You see, at Island Creek, the end of summer and the fall of the year is really a new beginning.  It’s a time of incredible bounty and bright futures.  The grueling work of summer is over.  The heat is gone and off.  Sure, the cold bite of winter lies ahead, but for now its high tide, the air is clean, the bay is full of fish, there’s a fire going in someone’s wood stove, and we have more oysters than we know what to do with.  In short, life is good—damn good.

This night the water is so calm that as we round the southern tip of the island at 30 knots we can hear the splash of our own wake.  The dog is on the bow, ears flopping in the wind, left one red, right one green from the bicolor nav light.  The two of us are huddled in the lee of the helm.  Skip’s cottage at Saquish stands alone on the point.  It is brightly lit both by the moon and the warm glow from within as he, like all of us, is probably enjoying the peace and solitude that comes with a near-frost.

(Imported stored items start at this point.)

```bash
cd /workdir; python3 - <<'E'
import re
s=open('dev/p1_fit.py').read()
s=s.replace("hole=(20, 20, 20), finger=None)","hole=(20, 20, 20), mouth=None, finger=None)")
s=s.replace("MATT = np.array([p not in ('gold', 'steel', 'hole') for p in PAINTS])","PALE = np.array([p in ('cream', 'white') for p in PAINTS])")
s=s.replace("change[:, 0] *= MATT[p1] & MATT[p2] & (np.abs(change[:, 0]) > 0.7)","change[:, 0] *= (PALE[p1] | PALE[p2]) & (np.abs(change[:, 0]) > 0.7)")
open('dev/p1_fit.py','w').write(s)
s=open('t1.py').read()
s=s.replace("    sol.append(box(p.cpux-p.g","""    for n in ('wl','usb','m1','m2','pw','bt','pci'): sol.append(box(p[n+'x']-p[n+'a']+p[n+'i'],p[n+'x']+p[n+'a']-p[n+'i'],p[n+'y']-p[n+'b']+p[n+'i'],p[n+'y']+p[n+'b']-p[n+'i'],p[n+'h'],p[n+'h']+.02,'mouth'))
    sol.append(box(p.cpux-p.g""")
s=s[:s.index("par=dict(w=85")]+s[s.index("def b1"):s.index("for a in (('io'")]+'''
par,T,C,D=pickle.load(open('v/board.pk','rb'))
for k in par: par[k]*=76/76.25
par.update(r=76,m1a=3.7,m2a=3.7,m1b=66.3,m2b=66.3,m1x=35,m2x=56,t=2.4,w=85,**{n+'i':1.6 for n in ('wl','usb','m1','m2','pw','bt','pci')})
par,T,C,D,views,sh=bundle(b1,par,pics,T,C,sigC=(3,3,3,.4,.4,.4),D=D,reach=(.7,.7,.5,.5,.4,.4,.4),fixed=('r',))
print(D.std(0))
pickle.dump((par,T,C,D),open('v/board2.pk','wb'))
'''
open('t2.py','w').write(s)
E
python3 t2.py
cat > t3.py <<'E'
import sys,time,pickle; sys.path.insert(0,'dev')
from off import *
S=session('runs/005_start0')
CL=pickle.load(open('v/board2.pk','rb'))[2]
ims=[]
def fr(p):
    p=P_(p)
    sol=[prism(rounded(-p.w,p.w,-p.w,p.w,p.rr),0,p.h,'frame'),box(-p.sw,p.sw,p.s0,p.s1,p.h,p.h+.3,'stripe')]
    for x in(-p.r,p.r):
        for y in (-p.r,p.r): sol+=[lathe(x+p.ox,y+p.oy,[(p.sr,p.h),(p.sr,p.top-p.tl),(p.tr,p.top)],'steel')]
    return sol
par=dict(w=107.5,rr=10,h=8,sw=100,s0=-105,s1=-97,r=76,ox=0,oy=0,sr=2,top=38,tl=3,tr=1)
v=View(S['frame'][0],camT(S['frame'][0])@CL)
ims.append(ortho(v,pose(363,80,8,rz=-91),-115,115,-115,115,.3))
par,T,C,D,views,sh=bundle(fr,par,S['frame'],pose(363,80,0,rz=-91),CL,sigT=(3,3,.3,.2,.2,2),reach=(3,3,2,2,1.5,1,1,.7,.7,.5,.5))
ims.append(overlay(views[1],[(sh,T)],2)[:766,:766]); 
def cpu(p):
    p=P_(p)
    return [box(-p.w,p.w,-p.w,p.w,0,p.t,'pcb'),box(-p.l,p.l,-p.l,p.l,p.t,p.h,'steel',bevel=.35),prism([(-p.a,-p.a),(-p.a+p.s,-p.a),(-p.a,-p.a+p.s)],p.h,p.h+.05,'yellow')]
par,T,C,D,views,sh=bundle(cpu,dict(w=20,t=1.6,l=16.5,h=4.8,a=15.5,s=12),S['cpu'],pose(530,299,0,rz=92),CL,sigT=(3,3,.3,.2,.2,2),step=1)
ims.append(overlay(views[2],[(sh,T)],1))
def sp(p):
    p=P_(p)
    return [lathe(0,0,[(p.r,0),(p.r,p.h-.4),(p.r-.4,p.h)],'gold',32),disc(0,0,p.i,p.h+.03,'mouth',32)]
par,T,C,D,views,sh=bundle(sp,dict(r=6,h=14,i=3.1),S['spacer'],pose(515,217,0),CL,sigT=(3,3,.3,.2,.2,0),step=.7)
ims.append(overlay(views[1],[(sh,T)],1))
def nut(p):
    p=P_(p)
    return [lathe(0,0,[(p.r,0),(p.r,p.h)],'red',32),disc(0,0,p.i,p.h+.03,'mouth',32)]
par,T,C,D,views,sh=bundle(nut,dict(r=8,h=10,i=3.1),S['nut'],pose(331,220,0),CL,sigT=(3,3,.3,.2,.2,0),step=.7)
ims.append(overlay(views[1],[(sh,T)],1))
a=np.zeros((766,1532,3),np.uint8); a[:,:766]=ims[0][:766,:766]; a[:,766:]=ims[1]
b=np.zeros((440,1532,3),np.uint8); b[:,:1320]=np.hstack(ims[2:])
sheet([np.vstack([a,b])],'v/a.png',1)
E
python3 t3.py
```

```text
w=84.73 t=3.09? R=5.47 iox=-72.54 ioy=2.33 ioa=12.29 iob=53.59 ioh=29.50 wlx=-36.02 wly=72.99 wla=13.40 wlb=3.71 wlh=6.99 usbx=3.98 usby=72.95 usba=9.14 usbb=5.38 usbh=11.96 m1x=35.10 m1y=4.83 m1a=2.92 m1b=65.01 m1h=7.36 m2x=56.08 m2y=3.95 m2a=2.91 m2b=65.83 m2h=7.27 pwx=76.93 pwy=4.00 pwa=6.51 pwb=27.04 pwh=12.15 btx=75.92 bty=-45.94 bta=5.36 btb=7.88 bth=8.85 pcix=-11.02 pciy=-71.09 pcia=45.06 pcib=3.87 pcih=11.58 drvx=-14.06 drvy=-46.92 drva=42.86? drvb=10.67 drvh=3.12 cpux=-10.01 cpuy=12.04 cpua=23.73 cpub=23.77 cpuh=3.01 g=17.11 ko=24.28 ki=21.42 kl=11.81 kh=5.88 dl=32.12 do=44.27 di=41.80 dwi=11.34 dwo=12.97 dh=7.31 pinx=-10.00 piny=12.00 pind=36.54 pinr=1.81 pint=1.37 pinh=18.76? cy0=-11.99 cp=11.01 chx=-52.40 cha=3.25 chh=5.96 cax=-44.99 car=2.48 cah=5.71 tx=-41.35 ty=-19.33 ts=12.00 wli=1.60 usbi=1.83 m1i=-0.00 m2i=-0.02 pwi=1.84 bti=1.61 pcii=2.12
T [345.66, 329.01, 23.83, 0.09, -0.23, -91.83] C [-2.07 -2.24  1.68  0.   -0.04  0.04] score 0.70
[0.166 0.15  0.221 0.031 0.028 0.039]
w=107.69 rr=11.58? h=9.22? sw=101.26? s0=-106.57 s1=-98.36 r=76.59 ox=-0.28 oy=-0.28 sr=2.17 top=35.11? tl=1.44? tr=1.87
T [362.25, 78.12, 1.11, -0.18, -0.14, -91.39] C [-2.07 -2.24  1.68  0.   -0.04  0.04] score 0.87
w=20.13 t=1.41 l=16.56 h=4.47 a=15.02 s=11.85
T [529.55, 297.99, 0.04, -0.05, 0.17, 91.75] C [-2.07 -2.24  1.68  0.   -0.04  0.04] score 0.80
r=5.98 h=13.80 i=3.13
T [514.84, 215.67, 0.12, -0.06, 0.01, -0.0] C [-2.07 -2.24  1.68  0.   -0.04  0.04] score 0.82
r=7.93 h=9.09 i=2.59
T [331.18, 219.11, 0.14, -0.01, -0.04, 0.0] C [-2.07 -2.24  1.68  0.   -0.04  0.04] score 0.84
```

There are a few times in the life of any Duxburian when it feels as though you are truly living out someone else’s fantasy.  You look up and wait for snow to swirl up around you as some giant child shakes the globe in which you are living.  There are other times, generally on rainy days in February or March, when you wonder in earnest why anyone lives here at all.  I would like to tell you we caught a big striper and shot a goose and brought them home and cooked them over a fire made of a tree we cut from a stand of healthy hardwoods last year, but we didn’t.  We took a cruise, burned some gas for no reason, and went in—beat by the fish, cagiest of creatures.  It was the spontaneity of it all, the very imperfection of it that made it feel just right.

Like everywhere else, this feeling of infinite balance is seldom realized in Duxbury.  Its ephemeral and its like trying to catch a snowflake (or chucking a lure into a school of stripers) but it happens at least once a year and here it’s called autumn.  That annual guarantee is a little bit of the magic that makes this place so special.